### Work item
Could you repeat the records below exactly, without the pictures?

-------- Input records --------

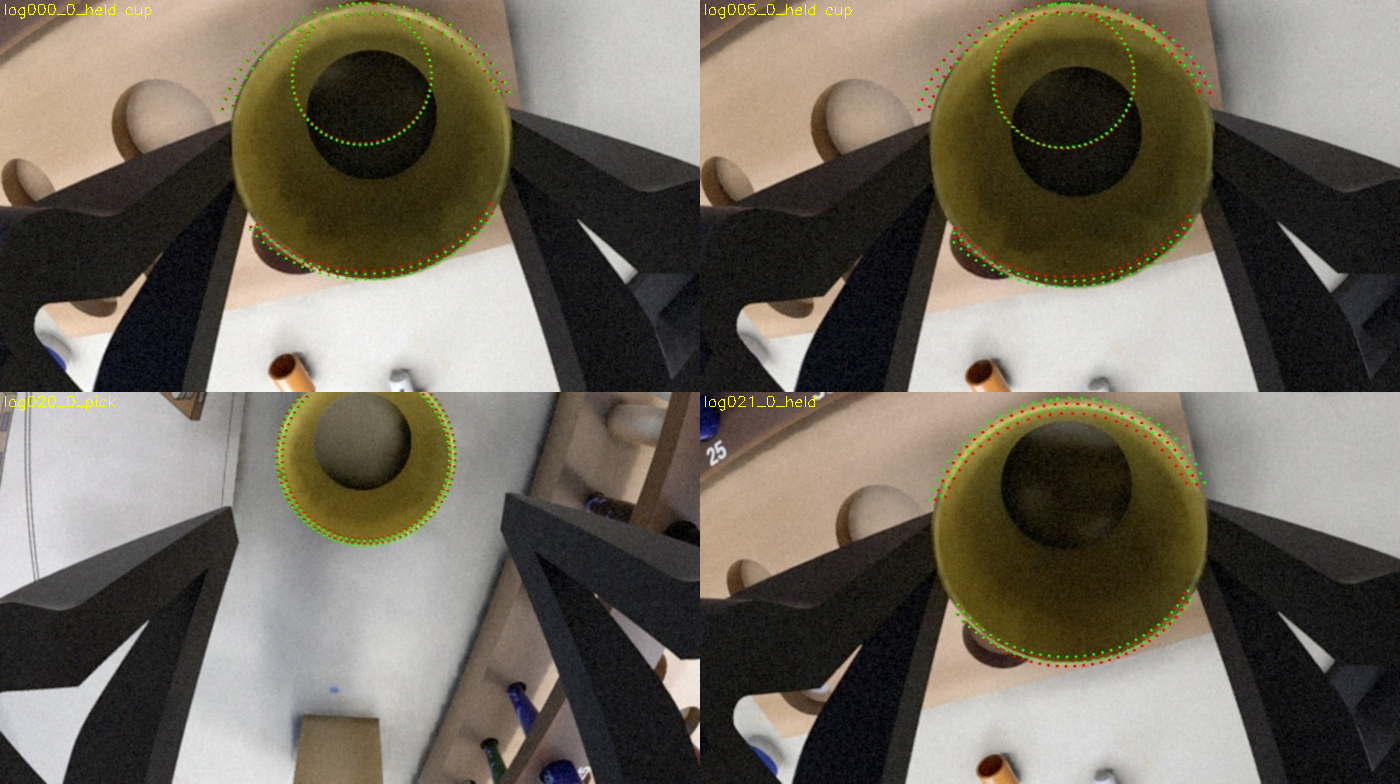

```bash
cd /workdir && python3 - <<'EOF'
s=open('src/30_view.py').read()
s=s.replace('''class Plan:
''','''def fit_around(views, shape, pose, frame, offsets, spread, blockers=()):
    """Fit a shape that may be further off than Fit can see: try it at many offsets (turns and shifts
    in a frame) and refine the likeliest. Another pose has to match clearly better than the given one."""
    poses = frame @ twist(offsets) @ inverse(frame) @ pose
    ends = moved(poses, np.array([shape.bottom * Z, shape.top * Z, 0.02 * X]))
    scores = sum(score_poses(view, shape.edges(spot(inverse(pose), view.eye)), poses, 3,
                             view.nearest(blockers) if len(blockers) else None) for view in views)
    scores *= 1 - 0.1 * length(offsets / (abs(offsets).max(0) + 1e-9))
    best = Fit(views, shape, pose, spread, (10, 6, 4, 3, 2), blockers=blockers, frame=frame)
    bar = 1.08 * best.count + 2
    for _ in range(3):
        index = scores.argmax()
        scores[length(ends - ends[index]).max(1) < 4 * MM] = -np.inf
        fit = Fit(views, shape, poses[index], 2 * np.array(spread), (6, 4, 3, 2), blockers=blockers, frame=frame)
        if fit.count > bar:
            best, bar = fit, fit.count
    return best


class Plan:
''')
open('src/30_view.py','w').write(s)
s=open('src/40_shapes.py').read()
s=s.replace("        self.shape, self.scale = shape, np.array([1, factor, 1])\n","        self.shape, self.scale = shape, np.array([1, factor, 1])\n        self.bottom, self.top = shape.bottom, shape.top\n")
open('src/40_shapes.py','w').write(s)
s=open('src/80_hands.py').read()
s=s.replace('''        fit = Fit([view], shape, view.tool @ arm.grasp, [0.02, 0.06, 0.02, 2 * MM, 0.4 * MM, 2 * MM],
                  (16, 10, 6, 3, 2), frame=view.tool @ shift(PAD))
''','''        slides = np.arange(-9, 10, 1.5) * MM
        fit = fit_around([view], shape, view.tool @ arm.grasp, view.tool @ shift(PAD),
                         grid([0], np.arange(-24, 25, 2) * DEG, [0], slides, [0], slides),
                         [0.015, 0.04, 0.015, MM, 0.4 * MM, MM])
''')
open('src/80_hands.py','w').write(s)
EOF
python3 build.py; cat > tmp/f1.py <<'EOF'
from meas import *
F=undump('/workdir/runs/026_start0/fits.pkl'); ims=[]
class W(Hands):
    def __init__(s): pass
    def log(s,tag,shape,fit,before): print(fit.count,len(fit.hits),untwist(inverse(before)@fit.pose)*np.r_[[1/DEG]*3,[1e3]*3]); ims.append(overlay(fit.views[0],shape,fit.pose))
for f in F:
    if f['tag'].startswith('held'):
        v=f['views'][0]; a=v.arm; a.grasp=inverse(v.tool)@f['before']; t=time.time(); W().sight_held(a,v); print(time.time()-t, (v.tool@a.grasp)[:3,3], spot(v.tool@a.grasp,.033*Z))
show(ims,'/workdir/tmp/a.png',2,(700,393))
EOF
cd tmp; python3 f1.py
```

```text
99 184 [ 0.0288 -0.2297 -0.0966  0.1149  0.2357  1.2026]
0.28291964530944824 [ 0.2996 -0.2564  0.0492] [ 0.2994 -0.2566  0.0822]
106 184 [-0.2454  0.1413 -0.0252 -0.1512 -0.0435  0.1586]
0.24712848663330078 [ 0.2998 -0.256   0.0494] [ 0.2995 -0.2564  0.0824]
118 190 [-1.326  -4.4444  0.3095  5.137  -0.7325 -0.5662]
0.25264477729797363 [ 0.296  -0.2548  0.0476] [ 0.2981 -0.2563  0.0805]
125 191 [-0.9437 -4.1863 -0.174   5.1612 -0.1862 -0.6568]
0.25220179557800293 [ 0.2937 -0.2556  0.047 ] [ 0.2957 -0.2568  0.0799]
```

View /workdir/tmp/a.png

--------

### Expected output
```bash
cd /workdir && python3 - <<'EOF'
s=open('src/30_view.py').read()
s=s.replace('''class Plan:
''','''def fit_around(views, shape, pose, frame, offsets, spread, blockers=()):
    """Fit a shape that may be further off than Fit can see: try it at many offsets (turns and shifts
    in a frame) and refine the likeliest. Another pose has to match clearly better than the given one."""
    poses = frame @ twist(offsets) @ inverse(frame) @ pose
    ends = moved(poses, np.array([shape.bottom * Z, shape.top * Z, 0.02 * X]))
    scores = sum(score_poses(view, shape.edges(spot(inverse(pose), view.eye)), poses, 3,
                             view.nearest(blockers) if len(blockers) else None) for view in views)
    scores *= 1 - 0.1 * length(offsets / (abs(offsets).max(0) + 1e-9))
    best = Fit(views, shape, pose, spread, (10, 6, 4, 3, 2), blockers=blockers, frame=frame)
    bar = 1.08 * best.count + 2
    for _ in range(3):
        index = scores.argmax()
        scores[length(ends - ends[index]).max(1) < 4 * MM] = -np.inf
        fit = Fit(views, shape, poses[index], 2 * np.array(spread), (6, 4, 3, 2), blockers=blockers, frame=frame)
        if fit.count > bar:
            best, bar = fit, fit.count
    return best


class Plan:
''')
open('src/30_view.py','w').write(s)
s=open('src/40_shapes.py').read()
s=s.replace("        self.shape, self.scale = shape, np.array([1, factor, 1])\n","        self.shape, self.scale = shape, np.array([1, factor, 1])\n        self.bottom, self.top = shape.bottom, shape.top\n")
open('src/40_shapes.py','w').write(s)
s=open('src/80_hands.py').read()
s=s.replace('''        fit = Fit([view], shape, view.tool @ arm.grasp, [0.02, 0.06, 0.02, 2 * MM, 0.4 * MM, 2 * MM],
                  (16, 10, 6, 3, 2), frame=view.tool @ shift(PAD))
''','''        slides = np.arange(-9, 10, 1.5) * MM
        fit = fit_around([view], shape, view.tool @ arm.grasp, view.tool @ shift(PAD),
                         grid([0], np.arange(-24, 25, 2) * DEG, [0], slides, [0], slides),
                         [0.015, 0.04, 0.015, MM, 0.4 * MM, MM])
''')
open('src/80_hands.py','w').write(s)
EOF
python3 build.py; cat > tmp/f1.py <<'EOF'
from meas import *
F=undump('/workdir/runs/026_start0/fits.pkl'); ims=[]
class W(Hands):
    def __init__(s): pass
    def log(s,tag,shape,fit,before): print(fit.count,len(fit.hits),untwist(inverse(before)@fit.pose)*np.r_[[1/DEG]*3,[1e3]*3]); ims.append(overlay(fit.views[0],shape,fit.pose))
for f in F:
    if f['tag'].startswith('held'):
        v=f['views'][0]; a=v.arm; a.grasp=inverse(v.tool)@f['before']; t=time.time(); W().sight_held(a,v); print(time.time()-t, (v.tool@a.grasp)[:3,3], spot(v.tool@a.grasp,.033*Z))
show(ims,'/workdir/tmp/a.png',2,(700,393))
EOF
cd tmp; python3 f1.py
```

```text
99 184 [ 0.0288 -0.2297 -0.0966  0.1149  0.2357  1.2026]
0.28291964530944824 [ 0.2996 -0.2564  0.0492] [ 0.2994 -0.2566  0.0822]
106 184 [-0.2454  0.1413 -0.0252 -0.1512 -0.0435  0.1586]
0.24712848663330078 [ 0.2998 -0.256   0.0494] [ 0.2995 -0.2564  0.0824]
118 190 [-1.326  -4.4444  0.3095  5.137  -0.7325 -0.5662]
0.25264477729797363 [ 0.296  -0.2548  0.0476] [ 0.2981 -0.2563  0.0805]
125 191 [-0.9437 -4.1863 -0.174   5.1612 -0.1862 -0.6568]
0.25220179557800293 [ 0.2937 -0.2556  0.047 ] [ 0.2957 -0.2568  0.0799]
```

View /workdir/tmp/a.png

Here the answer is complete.